Of course some 3rd party accreditation’s are better, broader, more rigorous and more encompassing than others, and as a shopper I do tend to inform myself of the detail that sits in behind claims or accreditation’s. I don’t tend to believe random claims unless they are supported by accreditation, and in terms of accreditation I look for robust systems of assessment, review and transparency along a supply chain.

I have a deep sense of trust in the fair trade mark, and the Australian certified organic mark, both of which we selected to certify our supply chain…. and I look for these marks when I am shopping for myself and my family.

You now help to continue the ethical supply chain with private label, offering fair trade certified organic cotton apparel, accessories and home wares to brands wishing to incorporate this into their line – how successful has this initiative been? Can you mention brands that have come on board?

Through our private label service we provide production management for other brands, enabling them to leverage our ethical supply chain.

In 2010 we partnered with Mambo Europe to produce their first range for European distribution. We also produced the Tour merchandise for John Butler Trio’s April Uprising tour of 2010.

We are also thrilled to report that we are managing the production for a very new label called Alas, established this year by 2 young local designers who are in the process of launching their first range. It is very early days, however they have just won the Innovation Awards Pure Spirit Award, run by the Ethical Fashion Forum based in London and PURE trade show and will be featured and showing at UK’s largest trade show Pure in early August.
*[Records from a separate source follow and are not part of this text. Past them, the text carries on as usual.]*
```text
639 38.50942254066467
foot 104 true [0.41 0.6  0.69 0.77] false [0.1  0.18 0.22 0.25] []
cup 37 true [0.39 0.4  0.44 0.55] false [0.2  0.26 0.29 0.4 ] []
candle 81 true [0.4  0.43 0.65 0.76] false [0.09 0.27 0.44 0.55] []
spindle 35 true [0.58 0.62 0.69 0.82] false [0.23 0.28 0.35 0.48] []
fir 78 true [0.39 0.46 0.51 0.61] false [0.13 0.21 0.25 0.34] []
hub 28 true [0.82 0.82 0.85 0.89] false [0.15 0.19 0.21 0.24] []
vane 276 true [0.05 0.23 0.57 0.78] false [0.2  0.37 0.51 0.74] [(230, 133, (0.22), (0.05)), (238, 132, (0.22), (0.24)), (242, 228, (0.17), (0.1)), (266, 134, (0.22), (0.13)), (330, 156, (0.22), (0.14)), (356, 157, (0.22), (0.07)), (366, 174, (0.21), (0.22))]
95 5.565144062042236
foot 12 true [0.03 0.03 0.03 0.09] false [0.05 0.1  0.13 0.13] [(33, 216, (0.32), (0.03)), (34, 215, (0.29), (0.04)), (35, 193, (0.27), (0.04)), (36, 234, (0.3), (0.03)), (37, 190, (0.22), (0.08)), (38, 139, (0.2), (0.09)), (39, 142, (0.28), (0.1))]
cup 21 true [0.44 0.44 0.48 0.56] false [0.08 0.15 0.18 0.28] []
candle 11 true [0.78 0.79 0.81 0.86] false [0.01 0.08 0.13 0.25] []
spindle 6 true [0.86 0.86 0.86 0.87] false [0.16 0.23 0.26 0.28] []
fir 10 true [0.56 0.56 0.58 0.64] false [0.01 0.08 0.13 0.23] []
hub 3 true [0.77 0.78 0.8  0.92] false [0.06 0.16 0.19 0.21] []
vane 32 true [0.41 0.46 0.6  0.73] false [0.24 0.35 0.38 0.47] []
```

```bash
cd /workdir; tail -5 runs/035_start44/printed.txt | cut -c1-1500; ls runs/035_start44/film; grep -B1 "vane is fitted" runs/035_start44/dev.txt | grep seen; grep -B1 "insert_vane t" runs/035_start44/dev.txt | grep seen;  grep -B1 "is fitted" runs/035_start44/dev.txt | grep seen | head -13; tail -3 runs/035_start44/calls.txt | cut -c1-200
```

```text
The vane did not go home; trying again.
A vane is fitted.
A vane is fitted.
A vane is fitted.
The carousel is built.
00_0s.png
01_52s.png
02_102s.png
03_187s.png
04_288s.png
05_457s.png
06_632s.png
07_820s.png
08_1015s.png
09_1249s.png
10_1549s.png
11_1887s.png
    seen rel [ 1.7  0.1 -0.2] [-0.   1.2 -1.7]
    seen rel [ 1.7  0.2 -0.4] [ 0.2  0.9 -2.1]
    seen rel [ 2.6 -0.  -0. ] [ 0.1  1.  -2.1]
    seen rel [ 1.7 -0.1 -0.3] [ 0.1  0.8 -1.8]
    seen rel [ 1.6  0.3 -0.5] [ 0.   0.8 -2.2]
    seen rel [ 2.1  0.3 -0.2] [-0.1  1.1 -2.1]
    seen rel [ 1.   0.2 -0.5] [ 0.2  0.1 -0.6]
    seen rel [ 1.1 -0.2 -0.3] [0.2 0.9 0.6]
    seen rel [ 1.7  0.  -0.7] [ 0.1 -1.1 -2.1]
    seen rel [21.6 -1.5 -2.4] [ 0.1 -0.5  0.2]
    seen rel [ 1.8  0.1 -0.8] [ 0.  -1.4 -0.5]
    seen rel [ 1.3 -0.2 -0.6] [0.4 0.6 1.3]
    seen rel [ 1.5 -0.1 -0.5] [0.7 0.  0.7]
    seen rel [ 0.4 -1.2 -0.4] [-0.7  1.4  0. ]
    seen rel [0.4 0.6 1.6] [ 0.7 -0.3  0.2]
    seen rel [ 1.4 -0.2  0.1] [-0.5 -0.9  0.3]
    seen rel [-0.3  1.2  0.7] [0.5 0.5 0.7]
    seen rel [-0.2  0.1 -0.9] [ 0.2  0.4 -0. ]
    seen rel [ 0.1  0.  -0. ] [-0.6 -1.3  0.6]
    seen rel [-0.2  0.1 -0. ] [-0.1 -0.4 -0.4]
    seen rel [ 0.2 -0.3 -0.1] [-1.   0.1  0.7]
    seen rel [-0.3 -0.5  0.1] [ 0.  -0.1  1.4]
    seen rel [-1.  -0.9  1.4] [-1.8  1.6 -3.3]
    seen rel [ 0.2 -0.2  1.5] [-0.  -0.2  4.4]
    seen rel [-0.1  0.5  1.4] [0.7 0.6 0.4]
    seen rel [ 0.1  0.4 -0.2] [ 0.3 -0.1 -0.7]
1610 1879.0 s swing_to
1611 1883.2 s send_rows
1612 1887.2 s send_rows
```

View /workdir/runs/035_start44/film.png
We thoroughly enjoy working with brands who bring fabulous creativity with a strong commitment to production ethics toward developing a strong and ongoing team-working partnership.

Is there any other company news you wish to share?

We are thrilled to report that 3Fish has recently won two major awards: the Victorian Premier’s Sustainability Awards and the Sustainability Leadership for SME’s award at the United Nations Association of Australia’s World Environment Day Awards both in the SME category.

The Premier’s Sustainability Awards highlights the role leadership, creativity and innovation plays in forging a future of sustainable energy and resource use for Victoria. The Small Business Category which we won recognises the achievements of small businesses in adopting and implementing sustainability principles to reduce their environmental impact.

The United Nations World Environment Day Award, WSP Lincolne Scott Sustainability Leadership Award, was awarded for environmental, social and commercial best practice program for a small business, employing less than 500 employees.

“The United Nations World Environment Day Awards and the Victorian Premier’s Sustainability Awards help us shed light on the environmental and social tragedy that is the growth and production of conventional cotton garments, and the massive difference that organic cotton farming and fair trade practices can make to environmental sustainability and the eradication of extreme poverty” says Marty Dillon, 3Fish Founder.

“We hope that through the profile of these awards, more and more personal shoppers, big and small businesses, governments, retailers, bands, not-for profit organisations will realise that they have ethical, commercially priced garment options available to them right now, and that every dollar they spend can create change in the world” says Natalie Dillon, Co-Founder.